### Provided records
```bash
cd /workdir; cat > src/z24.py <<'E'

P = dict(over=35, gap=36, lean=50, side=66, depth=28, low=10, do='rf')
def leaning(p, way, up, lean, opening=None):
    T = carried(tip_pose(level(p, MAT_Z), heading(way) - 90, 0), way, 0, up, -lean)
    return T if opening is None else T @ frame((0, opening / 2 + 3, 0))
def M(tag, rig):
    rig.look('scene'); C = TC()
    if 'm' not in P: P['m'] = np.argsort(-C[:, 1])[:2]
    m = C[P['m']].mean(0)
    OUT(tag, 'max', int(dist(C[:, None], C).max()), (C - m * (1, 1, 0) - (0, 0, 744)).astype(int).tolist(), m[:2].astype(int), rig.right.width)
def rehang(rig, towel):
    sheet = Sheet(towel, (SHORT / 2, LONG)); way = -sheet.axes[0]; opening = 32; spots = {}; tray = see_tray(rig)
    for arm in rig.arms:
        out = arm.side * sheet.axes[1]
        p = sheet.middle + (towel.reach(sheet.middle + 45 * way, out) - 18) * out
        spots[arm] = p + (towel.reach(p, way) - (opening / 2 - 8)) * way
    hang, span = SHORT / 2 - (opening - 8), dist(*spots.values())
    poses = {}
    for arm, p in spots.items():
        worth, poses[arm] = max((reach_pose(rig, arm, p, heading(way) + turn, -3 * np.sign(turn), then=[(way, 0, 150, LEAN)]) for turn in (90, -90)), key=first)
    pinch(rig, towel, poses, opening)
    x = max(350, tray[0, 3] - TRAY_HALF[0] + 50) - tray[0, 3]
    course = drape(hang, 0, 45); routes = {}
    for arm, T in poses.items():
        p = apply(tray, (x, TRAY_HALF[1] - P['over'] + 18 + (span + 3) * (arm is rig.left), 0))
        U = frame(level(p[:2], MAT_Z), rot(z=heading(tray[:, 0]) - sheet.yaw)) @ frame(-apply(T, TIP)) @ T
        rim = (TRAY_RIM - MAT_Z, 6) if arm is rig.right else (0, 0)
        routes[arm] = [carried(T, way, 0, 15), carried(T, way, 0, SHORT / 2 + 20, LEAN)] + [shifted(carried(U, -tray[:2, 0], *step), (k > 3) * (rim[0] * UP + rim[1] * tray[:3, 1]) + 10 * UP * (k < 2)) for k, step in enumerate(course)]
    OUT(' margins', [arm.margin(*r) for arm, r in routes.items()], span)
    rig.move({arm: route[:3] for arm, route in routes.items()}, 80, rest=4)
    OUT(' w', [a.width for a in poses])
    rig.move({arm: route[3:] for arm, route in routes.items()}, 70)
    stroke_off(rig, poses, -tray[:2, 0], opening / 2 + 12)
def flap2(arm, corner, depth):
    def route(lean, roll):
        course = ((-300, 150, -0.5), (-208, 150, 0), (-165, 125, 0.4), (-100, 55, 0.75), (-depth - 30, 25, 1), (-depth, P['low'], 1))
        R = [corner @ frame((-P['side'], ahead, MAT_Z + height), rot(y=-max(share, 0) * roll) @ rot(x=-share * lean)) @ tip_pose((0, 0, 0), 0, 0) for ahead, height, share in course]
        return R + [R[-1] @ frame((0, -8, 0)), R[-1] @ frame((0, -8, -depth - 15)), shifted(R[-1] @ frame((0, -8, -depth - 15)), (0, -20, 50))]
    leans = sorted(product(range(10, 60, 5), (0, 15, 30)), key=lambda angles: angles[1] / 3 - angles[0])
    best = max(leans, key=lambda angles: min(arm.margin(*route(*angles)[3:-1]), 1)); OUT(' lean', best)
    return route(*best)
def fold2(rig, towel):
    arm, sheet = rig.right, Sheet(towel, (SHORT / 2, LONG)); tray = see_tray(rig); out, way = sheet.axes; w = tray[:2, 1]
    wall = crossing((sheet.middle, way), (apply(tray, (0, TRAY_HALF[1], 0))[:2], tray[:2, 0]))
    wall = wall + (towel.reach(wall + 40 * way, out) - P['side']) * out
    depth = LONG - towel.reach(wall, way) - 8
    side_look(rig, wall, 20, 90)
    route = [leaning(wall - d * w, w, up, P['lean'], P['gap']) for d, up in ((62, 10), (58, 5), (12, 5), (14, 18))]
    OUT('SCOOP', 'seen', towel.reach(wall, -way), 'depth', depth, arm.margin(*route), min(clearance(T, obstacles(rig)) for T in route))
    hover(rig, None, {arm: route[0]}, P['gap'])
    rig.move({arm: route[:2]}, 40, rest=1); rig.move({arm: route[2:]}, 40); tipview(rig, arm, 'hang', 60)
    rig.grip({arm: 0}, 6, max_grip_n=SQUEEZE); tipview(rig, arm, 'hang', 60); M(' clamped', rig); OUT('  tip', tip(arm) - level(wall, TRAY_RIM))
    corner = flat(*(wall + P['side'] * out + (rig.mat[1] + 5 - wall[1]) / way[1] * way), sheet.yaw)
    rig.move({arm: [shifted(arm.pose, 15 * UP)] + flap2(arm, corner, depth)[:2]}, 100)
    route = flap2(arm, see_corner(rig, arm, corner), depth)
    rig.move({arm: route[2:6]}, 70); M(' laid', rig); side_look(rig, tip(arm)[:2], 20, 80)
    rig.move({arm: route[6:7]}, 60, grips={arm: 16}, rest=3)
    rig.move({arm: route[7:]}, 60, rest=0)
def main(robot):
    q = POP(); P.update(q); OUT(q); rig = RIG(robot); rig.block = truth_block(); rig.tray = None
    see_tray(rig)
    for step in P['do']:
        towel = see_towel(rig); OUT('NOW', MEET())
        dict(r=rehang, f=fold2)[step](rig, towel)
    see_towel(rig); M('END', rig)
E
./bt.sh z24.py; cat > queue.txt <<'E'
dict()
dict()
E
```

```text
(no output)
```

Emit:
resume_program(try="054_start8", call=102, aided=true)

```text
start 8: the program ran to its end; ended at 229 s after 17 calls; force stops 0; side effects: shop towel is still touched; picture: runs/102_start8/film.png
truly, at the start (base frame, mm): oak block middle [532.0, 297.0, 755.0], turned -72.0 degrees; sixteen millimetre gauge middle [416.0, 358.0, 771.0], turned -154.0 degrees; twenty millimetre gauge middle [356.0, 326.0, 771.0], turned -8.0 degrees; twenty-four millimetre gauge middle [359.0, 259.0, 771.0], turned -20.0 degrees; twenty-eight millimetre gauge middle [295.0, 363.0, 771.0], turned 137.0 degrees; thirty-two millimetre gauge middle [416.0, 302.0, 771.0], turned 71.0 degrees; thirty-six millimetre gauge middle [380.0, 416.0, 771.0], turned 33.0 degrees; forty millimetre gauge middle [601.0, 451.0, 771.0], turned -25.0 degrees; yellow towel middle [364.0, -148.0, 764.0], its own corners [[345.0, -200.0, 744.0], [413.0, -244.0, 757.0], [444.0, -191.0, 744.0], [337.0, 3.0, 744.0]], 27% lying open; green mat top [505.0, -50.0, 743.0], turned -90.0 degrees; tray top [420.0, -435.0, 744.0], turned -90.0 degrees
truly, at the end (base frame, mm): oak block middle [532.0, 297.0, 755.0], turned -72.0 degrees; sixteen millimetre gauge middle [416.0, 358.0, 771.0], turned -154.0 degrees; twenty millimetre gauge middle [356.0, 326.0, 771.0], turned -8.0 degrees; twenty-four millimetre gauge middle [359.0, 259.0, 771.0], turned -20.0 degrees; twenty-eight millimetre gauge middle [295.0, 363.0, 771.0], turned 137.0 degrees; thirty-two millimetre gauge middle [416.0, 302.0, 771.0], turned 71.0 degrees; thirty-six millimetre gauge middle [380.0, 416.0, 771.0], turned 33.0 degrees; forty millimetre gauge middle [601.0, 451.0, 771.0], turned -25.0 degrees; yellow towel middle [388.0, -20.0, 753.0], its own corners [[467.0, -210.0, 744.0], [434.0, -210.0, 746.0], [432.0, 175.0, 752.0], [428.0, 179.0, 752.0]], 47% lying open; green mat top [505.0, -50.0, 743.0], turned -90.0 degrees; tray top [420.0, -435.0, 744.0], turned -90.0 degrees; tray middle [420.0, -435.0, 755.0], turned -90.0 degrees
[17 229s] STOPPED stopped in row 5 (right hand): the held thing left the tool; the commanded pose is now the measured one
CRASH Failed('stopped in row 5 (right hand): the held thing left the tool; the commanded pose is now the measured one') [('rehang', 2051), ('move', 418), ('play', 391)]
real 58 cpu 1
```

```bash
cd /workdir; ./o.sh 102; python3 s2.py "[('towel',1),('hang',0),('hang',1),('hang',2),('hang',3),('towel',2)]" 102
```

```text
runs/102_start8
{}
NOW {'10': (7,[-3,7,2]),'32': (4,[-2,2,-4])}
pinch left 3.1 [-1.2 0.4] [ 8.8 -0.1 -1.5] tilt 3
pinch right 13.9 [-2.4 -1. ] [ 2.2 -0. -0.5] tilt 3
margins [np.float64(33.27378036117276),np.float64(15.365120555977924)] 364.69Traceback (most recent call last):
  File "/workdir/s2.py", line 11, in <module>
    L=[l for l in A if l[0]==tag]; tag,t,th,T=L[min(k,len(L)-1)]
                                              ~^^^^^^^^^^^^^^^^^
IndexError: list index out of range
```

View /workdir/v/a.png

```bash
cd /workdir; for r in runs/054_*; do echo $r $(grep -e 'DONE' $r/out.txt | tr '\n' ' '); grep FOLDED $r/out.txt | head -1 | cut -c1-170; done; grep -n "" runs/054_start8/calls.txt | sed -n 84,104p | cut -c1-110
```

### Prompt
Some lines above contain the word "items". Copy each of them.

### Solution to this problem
    for arm, p in spots.items():
    for arm, T in poses.items():
    OUT(' margins', [arm.margin(*r) for arm, r in routes.items()], span)
    rig.move({arm: route[:3] for arm, route in routes.items()}, 80, rest=4)
    rig.move({arm: route[3:] for arm, route in routes.items()}, 70)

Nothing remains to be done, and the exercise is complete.